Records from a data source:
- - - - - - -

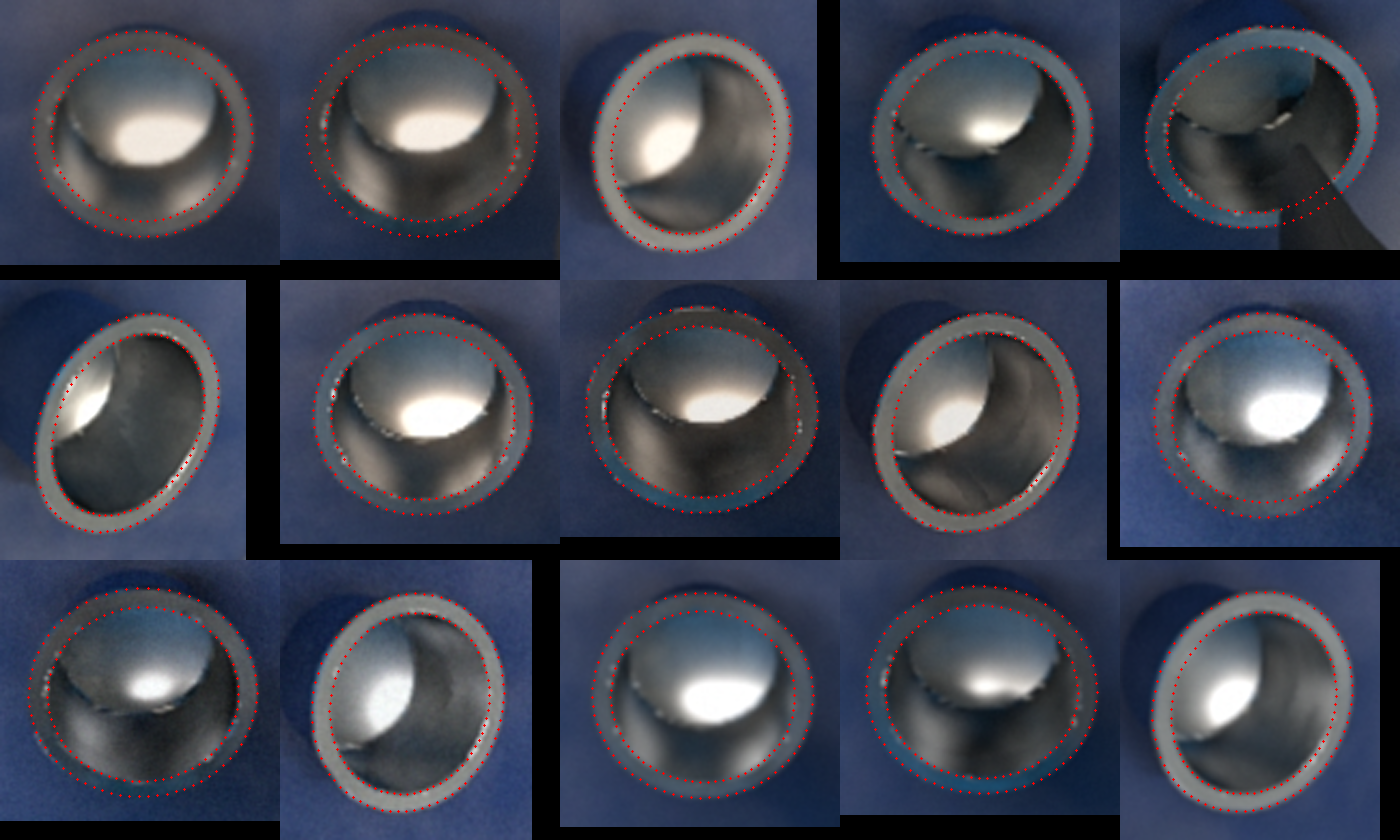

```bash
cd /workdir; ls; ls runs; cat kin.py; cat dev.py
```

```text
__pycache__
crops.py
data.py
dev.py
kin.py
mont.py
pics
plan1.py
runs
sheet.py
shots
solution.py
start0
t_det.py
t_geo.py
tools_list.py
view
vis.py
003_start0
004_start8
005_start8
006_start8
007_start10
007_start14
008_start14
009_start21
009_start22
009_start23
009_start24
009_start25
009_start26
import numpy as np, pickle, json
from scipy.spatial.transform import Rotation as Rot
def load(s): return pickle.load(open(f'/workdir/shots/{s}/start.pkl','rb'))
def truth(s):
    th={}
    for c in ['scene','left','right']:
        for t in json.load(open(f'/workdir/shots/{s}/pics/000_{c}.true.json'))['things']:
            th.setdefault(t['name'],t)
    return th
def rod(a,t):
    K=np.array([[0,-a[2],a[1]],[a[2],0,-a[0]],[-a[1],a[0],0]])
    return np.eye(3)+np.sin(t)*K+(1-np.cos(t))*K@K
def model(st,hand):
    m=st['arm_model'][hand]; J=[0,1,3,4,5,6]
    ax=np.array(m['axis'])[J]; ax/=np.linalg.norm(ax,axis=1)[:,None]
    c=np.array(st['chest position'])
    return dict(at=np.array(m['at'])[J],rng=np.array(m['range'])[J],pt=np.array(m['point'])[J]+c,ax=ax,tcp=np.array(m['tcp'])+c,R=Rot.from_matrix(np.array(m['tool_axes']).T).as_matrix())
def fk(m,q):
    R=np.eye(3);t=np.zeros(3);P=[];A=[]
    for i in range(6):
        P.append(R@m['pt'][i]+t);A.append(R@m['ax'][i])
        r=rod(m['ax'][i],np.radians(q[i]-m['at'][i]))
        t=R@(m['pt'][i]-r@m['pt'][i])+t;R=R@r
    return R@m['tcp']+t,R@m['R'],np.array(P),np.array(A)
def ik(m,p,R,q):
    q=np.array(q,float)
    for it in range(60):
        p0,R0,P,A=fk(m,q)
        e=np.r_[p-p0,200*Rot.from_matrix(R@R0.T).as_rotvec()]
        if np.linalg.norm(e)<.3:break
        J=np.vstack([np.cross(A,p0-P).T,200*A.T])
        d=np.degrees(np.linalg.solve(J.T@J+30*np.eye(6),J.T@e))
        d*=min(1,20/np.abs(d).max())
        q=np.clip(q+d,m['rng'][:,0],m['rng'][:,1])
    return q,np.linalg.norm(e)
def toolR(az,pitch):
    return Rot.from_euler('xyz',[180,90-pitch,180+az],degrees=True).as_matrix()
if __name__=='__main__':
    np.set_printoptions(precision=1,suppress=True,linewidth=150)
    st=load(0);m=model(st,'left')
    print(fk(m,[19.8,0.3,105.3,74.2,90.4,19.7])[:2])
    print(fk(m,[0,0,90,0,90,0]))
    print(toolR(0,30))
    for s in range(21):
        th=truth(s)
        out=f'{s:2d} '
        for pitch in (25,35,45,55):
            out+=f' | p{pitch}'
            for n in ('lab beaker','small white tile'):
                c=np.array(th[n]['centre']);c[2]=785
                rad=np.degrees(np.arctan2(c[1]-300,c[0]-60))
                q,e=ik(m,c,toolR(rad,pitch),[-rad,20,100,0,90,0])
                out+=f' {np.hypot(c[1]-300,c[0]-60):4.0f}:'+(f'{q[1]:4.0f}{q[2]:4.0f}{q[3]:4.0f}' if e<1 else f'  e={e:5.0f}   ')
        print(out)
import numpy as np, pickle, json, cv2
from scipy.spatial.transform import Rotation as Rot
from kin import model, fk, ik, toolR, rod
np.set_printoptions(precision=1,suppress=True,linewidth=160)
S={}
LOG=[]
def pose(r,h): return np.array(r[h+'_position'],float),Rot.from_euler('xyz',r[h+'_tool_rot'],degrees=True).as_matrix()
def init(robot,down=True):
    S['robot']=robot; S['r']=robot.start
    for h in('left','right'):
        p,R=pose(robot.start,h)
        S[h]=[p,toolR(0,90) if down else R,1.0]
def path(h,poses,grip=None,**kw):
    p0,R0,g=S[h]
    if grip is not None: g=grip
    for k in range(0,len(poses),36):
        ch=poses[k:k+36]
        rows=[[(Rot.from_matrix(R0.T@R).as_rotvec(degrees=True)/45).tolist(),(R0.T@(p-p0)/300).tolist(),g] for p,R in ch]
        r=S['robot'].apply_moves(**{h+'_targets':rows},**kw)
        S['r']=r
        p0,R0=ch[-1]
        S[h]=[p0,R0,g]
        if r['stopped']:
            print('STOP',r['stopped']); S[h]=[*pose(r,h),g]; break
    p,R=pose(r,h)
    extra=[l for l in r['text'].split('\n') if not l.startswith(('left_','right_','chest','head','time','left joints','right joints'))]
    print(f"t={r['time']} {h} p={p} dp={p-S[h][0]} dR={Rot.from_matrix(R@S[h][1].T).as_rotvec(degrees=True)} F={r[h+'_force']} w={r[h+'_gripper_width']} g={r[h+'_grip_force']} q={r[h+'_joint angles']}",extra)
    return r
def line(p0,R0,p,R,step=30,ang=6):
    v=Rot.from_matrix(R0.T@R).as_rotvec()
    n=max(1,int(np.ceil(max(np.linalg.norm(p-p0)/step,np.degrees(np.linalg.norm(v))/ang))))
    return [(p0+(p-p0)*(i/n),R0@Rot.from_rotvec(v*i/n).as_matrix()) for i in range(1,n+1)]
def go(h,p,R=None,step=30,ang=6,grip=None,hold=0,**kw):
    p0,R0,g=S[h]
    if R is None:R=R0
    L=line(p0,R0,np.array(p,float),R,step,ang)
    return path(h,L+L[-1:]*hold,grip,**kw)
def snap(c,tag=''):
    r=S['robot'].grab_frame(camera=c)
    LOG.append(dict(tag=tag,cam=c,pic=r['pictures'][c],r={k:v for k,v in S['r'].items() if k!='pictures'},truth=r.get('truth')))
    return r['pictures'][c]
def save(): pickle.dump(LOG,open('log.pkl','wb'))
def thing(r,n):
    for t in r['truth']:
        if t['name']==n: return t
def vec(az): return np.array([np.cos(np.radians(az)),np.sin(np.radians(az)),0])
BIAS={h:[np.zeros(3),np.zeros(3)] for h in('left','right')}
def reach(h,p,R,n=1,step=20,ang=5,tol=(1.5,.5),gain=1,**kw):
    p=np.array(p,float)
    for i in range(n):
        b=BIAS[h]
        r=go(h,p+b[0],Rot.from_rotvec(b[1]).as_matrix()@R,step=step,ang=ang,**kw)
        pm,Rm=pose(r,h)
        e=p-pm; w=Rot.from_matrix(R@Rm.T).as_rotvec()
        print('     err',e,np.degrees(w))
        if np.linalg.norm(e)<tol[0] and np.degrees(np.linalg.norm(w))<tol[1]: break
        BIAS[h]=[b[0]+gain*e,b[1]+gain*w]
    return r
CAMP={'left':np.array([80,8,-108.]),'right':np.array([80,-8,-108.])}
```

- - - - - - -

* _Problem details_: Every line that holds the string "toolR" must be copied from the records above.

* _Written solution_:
def toolR(az,pitch):
    print(toolR(0,30))
                q,e=ik(m,c,toolR(rad,pitch),[-rad,20,100,0,90,0])
from kin import model, fk, ik, toolR, rod
        S[h]=[p,toolR(0,90) if down else R,1.0]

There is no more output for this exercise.